I'm writing a program that registers a frame to a previous set of frames using optical flow to track key points. My keyframes are stored in a circular buffer fashion and then optical flow is called starting on the oldest frame in the buffer and moving towards the newer frames. I'm doing this on a Windows 7x64 computer with NVidia drivers 353.90 on a GTX Titan X.

Because of the architecture of the program, there may be a delay between batches of operations as new images are loaded, etc. IE the stream queue would look like:

upload
opt flow (20 ms)
opt flow (1 ms)
opt flow (1 ms)
opt flow  (1 ms)
opt flow (1 ms)
download
upload
opt flow (20 ms)
opt flow  (1 ms)
opt flow (1 ms)
.........

I'm running all of this on a stream, however for the sake of measuring time, I'm calling stream.waitForCompletion(). Ideally when this is working correctly, I'll be able to take out all of the synchronization.

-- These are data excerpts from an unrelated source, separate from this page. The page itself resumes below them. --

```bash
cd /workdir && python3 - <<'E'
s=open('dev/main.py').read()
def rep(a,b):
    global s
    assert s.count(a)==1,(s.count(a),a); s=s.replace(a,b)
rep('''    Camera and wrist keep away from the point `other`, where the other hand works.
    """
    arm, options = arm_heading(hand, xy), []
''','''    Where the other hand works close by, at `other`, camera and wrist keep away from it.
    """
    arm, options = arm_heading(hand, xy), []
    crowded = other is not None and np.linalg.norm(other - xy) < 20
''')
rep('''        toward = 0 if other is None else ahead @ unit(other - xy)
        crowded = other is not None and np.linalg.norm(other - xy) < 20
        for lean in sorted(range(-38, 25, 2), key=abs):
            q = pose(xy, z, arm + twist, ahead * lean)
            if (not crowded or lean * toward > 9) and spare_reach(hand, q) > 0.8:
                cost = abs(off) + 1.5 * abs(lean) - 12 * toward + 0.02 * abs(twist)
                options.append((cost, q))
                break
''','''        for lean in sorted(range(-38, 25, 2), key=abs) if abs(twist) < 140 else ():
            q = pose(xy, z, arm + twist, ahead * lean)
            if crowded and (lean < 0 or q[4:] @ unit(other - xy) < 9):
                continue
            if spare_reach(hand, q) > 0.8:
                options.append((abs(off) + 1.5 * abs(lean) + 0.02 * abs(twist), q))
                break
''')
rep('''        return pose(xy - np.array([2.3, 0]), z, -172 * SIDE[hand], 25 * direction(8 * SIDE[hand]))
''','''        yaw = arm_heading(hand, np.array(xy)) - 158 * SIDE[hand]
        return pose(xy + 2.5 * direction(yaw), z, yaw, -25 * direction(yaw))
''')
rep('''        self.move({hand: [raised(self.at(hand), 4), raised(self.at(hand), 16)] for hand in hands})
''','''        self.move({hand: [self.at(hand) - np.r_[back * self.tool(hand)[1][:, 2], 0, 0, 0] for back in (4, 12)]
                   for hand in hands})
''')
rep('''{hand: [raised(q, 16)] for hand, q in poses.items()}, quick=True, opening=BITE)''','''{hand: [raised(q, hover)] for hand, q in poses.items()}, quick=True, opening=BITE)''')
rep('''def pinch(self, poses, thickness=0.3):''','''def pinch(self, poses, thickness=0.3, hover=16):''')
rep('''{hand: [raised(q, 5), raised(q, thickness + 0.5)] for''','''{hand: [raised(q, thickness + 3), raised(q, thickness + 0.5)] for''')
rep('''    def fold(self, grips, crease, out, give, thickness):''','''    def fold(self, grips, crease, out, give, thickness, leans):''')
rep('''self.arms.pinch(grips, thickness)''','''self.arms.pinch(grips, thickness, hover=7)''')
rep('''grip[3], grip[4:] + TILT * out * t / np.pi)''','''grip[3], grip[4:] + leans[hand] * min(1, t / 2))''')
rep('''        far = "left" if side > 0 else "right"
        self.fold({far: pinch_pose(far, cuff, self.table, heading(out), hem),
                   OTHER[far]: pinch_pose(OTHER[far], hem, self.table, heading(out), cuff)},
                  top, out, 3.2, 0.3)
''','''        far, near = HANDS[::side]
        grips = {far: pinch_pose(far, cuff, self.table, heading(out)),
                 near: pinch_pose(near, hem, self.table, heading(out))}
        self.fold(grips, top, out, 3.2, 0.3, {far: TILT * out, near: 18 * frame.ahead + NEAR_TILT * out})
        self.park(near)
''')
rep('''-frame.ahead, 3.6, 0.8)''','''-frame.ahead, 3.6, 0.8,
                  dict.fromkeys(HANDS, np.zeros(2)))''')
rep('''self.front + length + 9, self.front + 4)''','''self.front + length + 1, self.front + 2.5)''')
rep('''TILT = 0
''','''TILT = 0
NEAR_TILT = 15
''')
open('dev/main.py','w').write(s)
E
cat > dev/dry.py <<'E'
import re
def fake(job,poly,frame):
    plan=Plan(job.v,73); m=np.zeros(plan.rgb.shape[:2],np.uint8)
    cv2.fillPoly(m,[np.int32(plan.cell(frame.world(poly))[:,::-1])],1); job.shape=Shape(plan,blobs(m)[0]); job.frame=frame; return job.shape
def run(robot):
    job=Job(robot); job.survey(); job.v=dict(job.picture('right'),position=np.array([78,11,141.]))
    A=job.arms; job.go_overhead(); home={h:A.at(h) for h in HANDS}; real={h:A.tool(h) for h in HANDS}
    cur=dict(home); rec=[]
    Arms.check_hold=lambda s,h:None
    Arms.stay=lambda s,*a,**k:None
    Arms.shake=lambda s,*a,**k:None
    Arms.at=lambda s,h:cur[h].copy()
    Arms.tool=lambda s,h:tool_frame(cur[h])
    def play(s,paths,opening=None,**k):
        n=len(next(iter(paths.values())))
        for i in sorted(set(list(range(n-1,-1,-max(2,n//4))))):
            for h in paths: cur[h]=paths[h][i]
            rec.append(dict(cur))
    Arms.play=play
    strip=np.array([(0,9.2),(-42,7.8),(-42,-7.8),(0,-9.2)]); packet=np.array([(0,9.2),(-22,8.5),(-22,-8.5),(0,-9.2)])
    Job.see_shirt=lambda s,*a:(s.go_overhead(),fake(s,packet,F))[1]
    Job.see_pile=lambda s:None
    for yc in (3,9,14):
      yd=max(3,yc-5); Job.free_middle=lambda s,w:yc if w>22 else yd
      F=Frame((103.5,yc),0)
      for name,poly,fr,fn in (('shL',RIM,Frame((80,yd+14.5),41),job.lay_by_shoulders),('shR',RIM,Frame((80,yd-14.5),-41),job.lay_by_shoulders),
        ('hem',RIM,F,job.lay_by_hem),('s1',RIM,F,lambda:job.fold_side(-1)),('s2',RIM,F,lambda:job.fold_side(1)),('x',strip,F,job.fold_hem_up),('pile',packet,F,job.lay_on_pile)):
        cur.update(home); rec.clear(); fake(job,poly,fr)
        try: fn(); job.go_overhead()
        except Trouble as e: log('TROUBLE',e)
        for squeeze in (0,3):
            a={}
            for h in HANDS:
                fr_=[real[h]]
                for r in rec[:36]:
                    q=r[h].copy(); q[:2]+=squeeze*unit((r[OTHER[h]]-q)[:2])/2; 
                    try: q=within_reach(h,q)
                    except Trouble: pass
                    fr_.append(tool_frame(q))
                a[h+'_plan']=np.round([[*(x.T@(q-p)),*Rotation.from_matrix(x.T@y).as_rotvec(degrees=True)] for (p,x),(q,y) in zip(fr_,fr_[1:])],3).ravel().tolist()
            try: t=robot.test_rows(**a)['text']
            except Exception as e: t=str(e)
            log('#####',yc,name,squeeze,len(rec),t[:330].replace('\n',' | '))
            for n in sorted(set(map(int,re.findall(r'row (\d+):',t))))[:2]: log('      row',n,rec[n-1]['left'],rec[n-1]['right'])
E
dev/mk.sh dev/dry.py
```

I'm also familiar with the fact that first launches should take longer as the driver compiles code. However I was under the impression that this would just be the first launch, not the first launch in each batch of launches. Is there any way to reduce that 20 ms first call to optical flow to something more reasonable?
Should I setup two streams, so that the memory transfers are on one and I have one stream dedicated to optical flow?

[EDIT] I've tested if it could be a wddm driver queue issue similar to this: https://devtalk.nvidia.com/default/to.... by manually flushing the queue with a cudaEventQuery on one of my events, however this doesn't seem to do anything. If I remove synchronization, my second call to optical flow will cost 20ms.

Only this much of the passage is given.